Un malaise persistant
Dès son arrivée sur scène, la comédienne apostrophe l’audience avec un mépris hautain qui interroge sur les intentions de l’auteur. Plus souvent vulgaire que philosophe, la maitresse d’école abuse de sa position dominante pour invectiver ses élèves à outrance, donc le public, et s’épancher ad nauseam sur ses principes personnels d’éducation. Tout y passe, de l’exigence de servilité jusqu’à ses frustrations intimes lubriquement dévoilées, la comédienne manie fausse douceur et vraie intimidation pour contraindre sa classe à la servilité et à l’obéissance. L’écriture du texte dans des années 70 où les pays d’Amérique du Sud étaient sous le joug de dictatures violentes rappelle les intentions initiales de l’auteur comme un avertissement à ne pas se laisser voler sa liberté. En 2017, le texte a quelque peu vieilli s’il est considéré dans son acceptation première. Néanmoins, un malaise apparait bien vite parmi une audience médusée par les procédés utilisés. Dans une époque héritée de mai 68 où les principes d’autorité ont été battus en brèche avec succès, Madame Marguerite rappelle que la soumission s’obtient non seulement par la force mais également par toute une nuée de techniques perverses. L’auteur évoque la nécessité de se dresser devant toutes les Madame Marguerite du monde pour sauvegarder son libre arbitre et sa liberté individuelle. La comédienne Stéphanie Bataille suscite l’exact degré de répulsion dans le public pour souligner la force d’un texte qui détonne dans le paysage actuel légèrement aseptisé. En maniant la fausse flatterie aussi bien que l’insulte crasse, elle devient un reflet exact de tous ces individus aux intentions voilées qui ne nous veulent pas que du bien…
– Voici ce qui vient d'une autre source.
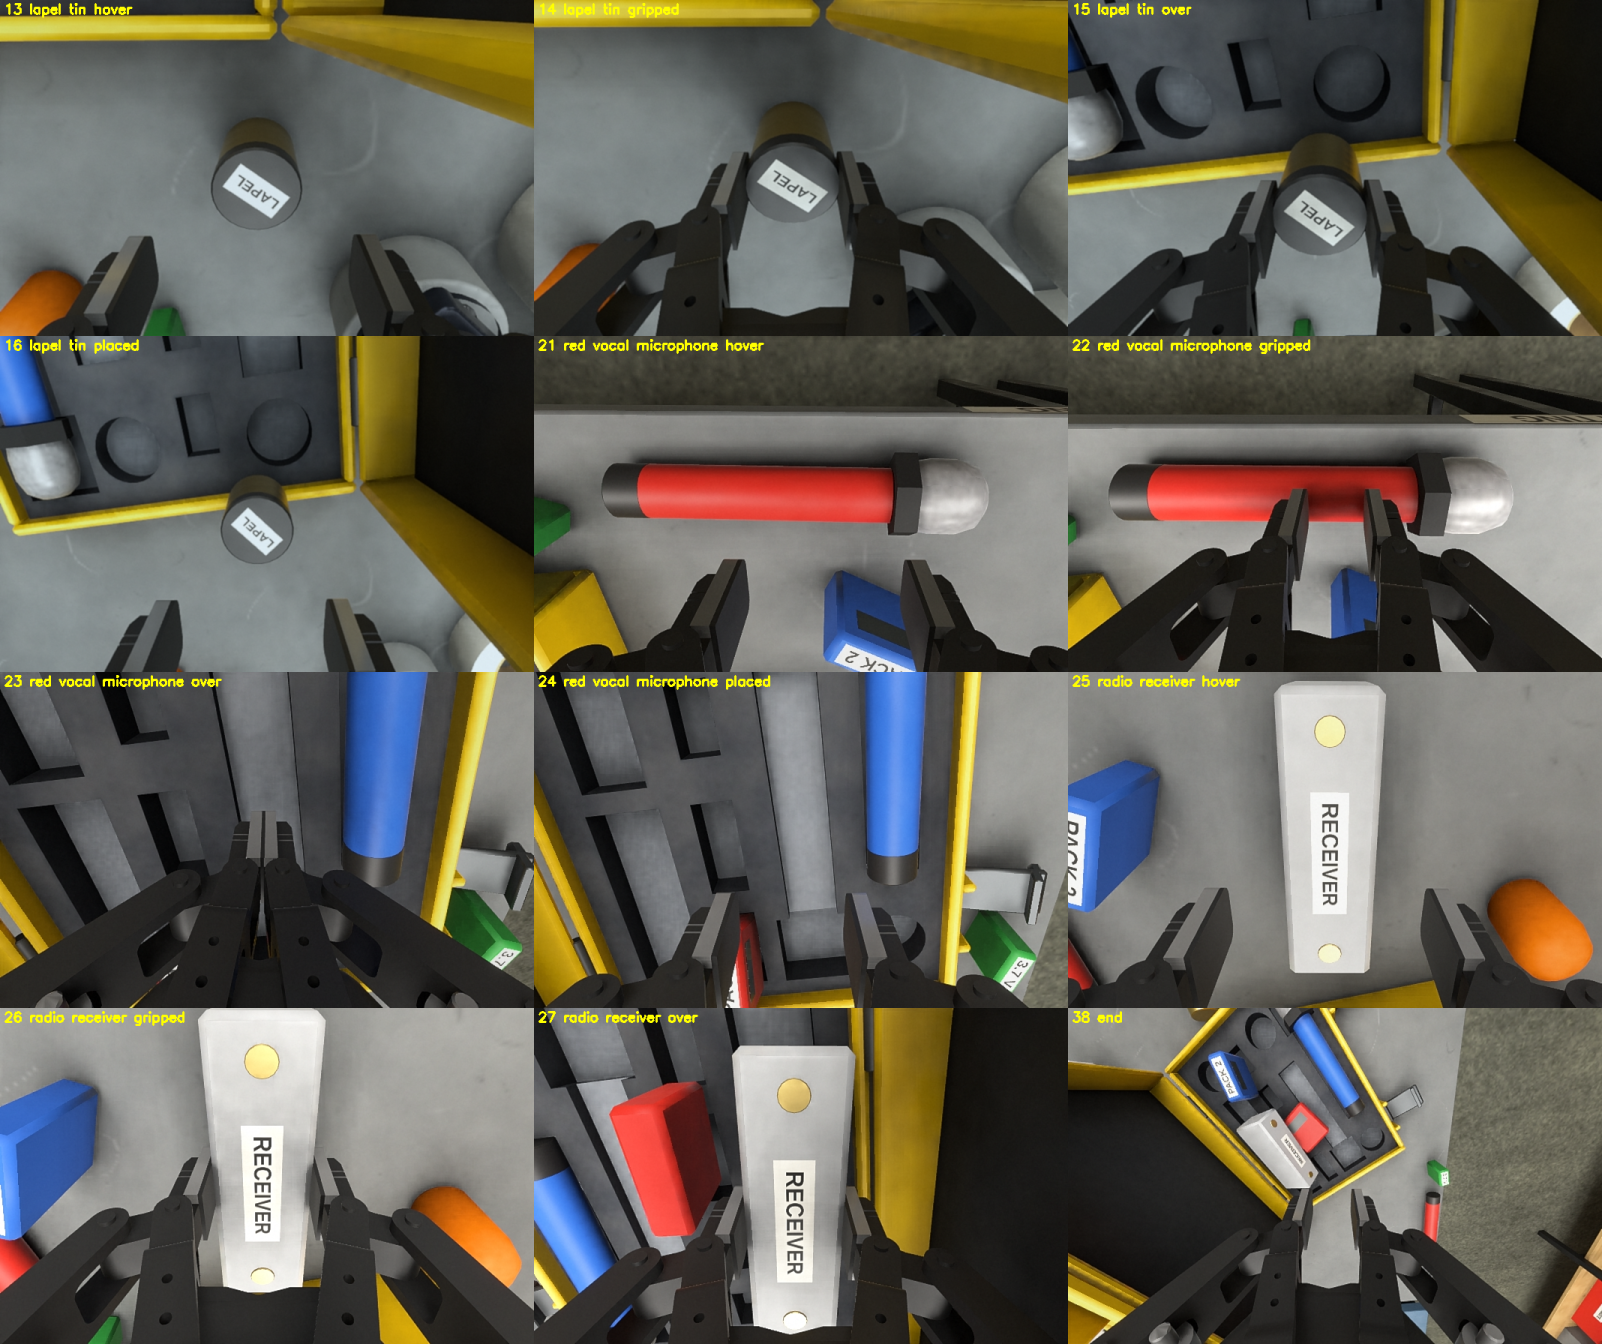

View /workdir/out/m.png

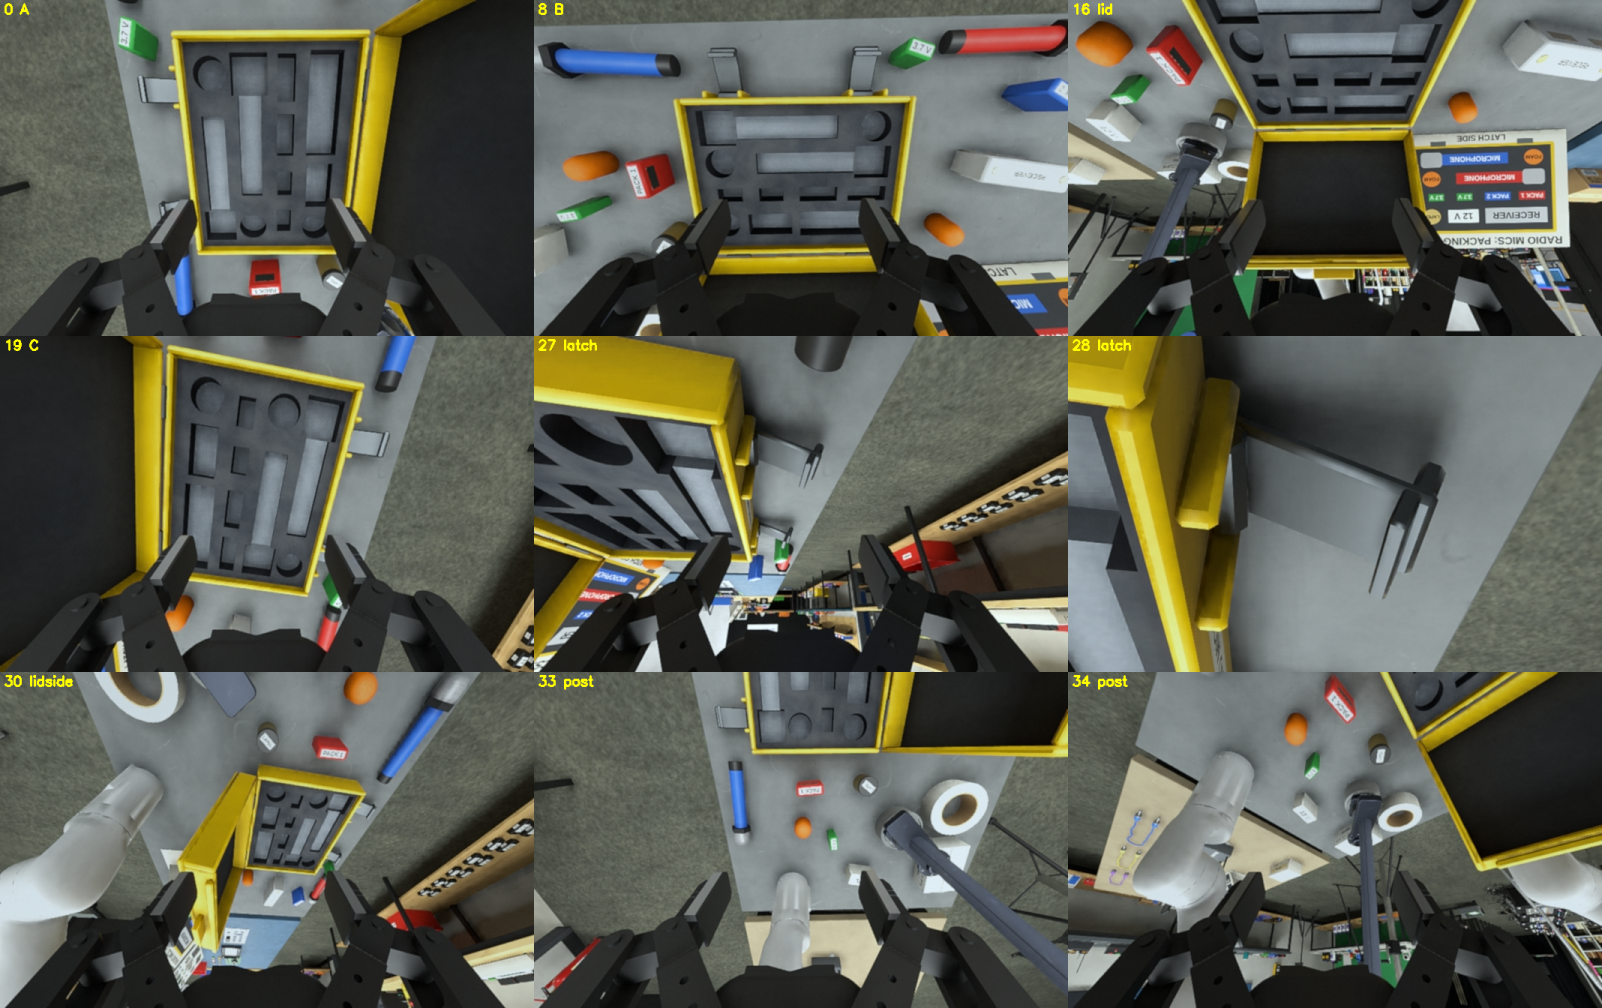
De la dictature à la psychose
S’il est dorénavant difficile de se projeter dans le système liberticide des dictatures, il est permis de s’interroger sur les nouvelles formes prises par les méthodes de soumission. Et cette maitresse uniquement munie d’une craie et d’un tableau devant un bureau posé sur la scène fait une despote tout à fait crédible, métaphore des bien (mal?) pensants de tous bords qui s’arrogent le droit de dicter la marche à suivre. Dans des propos souvent à la limite du politiquement correct, Madame Marguerite tire tout azimut sur ceux qui ne veulent pas respecter les règles, même fallacieuses. Le premier degré vachard de l’institutrice psychotique revêt de nombreux niveaux secondaires qui donnent à réfléchir, mais l’absence de références à destination du capitalisme ravageur qui sépare de plus en plus les individus et érige des barrières entre les peuples monte le côté un peu daté d’un texte plus totalement pertinent.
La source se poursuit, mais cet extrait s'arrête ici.